This is art of a presentation I gave to my company on January 2nd, 2025.
“What LLM should I use?” is more nuanced than it used to be. For coding or general technical tasks, I currently observe:
- OpenAI o1/o1 Pro is the best single-turn model, but as a reasoning model it usually take ~10+ seconds to generate an answer.
- Anthropic Claude 3.5 Sonnet is the best conversational model, and returns high-quality answers in less than ~2 seconds. Its coding responses are high quality.
- OpenAI gpt-4o is very similar to Sonnet, probably slightly better in some forms of code generation, but definitely worse conversationally. However, it can get stuck in loops when troubleshooting code, continuing to suggest prior (failed) solutions. Claude is better at output diversity and can “break out” to suggest alternate approaches over the course of a conversation.
- Google Gemini 2.0 Flash Thinking Experimental - released Dec 19th, Google’s equivalent to o1, haven’t fully evaluated yet, but I appreciate that the reasoning traces are shown.
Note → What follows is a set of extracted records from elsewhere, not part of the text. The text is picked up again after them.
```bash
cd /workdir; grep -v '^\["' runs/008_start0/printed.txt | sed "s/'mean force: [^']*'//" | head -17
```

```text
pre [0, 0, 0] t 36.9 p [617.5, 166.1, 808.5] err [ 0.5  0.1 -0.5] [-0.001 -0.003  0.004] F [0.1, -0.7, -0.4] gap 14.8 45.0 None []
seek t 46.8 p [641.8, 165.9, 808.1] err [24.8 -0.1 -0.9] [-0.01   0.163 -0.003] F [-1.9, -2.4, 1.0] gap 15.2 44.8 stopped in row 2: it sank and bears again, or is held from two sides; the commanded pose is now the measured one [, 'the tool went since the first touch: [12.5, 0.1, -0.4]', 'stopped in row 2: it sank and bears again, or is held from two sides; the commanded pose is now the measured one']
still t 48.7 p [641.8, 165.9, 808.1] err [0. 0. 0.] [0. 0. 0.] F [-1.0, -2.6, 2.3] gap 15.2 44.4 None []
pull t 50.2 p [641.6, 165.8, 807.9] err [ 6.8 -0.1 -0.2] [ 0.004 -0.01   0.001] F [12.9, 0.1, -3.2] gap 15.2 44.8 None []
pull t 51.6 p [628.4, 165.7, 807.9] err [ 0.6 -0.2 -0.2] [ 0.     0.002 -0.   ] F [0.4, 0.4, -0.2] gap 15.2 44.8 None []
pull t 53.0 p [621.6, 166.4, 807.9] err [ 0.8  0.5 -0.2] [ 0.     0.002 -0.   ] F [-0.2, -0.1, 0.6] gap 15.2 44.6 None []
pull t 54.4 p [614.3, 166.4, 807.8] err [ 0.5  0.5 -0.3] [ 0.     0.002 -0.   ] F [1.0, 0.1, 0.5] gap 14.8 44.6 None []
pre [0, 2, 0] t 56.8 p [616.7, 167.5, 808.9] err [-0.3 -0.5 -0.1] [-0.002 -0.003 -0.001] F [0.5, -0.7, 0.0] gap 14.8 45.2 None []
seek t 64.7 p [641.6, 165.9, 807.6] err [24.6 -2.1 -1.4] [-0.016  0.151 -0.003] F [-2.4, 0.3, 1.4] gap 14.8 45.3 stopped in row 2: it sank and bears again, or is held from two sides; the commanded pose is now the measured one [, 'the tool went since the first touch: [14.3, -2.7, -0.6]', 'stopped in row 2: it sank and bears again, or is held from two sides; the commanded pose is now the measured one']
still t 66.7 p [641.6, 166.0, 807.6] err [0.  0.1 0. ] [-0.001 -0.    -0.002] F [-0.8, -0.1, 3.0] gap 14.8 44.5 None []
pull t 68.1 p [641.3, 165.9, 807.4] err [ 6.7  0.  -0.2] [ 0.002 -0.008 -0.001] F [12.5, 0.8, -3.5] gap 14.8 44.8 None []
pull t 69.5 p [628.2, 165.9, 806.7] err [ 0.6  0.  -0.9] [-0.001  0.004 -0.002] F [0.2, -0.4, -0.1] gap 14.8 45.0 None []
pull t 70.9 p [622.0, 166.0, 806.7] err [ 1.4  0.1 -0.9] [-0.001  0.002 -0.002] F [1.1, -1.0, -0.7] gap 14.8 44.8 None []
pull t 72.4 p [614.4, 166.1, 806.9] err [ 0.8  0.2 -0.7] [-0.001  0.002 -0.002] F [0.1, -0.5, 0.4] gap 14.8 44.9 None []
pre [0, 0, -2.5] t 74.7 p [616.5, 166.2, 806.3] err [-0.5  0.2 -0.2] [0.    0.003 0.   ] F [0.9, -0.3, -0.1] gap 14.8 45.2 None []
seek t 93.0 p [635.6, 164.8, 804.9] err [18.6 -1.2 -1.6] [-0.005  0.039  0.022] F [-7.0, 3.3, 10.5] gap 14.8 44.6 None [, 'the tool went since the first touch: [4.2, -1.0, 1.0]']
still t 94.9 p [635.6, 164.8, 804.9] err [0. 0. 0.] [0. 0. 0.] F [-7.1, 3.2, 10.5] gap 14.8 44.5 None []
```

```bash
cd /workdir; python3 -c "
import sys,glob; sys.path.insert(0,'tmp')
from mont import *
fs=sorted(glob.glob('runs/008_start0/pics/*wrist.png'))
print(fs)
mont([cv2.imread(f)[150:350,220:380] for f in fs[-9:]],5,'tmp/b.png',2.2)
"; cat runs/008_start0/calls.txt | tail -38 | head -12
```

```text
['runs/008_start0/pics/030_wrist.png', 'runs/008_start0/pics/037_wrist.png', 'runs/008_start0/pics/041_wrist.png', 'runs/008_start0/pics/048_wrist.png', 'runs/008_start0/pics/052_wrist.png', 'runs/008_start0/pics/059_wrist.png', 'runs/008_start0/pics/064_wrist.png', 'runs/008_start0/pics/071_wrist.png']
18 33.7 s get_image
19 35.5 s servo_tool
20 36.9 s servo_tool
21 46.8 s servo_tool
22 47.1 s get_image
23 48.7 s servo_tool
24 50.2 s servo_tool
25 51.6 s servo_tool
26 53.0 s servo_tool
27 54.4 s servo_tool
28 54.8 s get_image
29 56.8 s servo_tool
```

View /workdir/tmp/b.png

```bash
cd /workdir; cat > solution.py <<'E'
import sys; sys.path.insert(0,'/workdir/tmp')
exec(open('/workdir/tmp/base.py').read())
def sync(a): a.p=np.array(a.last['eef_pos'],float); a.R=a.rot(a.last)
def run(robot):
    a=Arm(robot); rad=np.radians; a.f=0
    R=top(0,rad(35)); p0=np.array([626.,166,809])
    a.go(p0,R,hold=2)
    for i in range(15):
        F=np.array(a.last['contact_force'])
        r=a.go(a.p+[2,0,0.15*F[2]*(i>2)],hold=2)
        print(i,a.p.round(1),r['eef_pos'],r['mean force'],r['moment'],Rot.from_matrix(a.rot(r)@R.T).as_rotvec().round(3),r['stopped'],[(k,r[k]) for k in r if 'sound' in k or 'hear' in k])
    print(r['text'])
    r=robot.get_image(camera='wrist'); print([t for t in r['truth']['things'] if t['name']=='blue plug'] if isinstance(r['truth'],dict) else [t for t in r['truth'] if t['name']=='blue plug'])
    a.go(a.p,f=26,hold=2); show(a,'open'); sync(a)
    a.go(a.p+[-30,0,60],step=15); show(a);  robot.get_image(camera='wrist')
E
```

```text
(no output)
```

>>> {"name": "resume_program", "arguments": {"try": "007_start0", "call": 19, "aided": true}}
- Google Gemini 2.0 Flash and Gemini-Exp-1206 are better conversationally than gpt-4o, comparable in code generation.
Claude 3.5 Sonnet has replaced Google search in 90% of my scenarios. I use it for all varieties of general Q&A. Hallucinations are a major problem for smaller, portable models, but the options listed above perform quite well in this regard.
Workflow
Let’s imagine a scenario where I want to create a new Python class to accomplish an objective. My process looks like this:
- Claude 3.5 Sonnet - Voice mode
- Speak through an explanation of the task, ask the model for a detailed problem definition / task specification.
- Further refine the task specification, amending the output from Claude while probing any considerations I have missed during my initial explanation.
- OpenAI o1
- Paste the resulting documentation from Claude into o1, optionally including additional instructions or context
- Review model output, ask for refinements if necessary
- Test code in IDE
- Troubleshooting
- Claude for adjustments at the line or function/method level
- gpt-4o or Gemini for a “second opinion” when stuck
- Back to o1 for major rewrites or edits across long context (e.g. 100 lines of code or more)
- Claude for adjustments at the line or function/method level
I do not have as much experience in areas like creative writing, where diversity of model outputs or maintenance of themes is more important.
Voice
I strongly recommend using voice-to-text functionalities for interacting with the models. It’s far more efficient for conveying information than typing. The transcriptions themselves are quite accurate, and the models are flexible enough to recognize common transcription errors without special handling.
I frequently accomplish productive design work while walking the dogs, describing system behavior via AirPods and voice functionality on the Claude mobile app. When I return to my computer, I have all the outline I need to begin diagramming or testing code.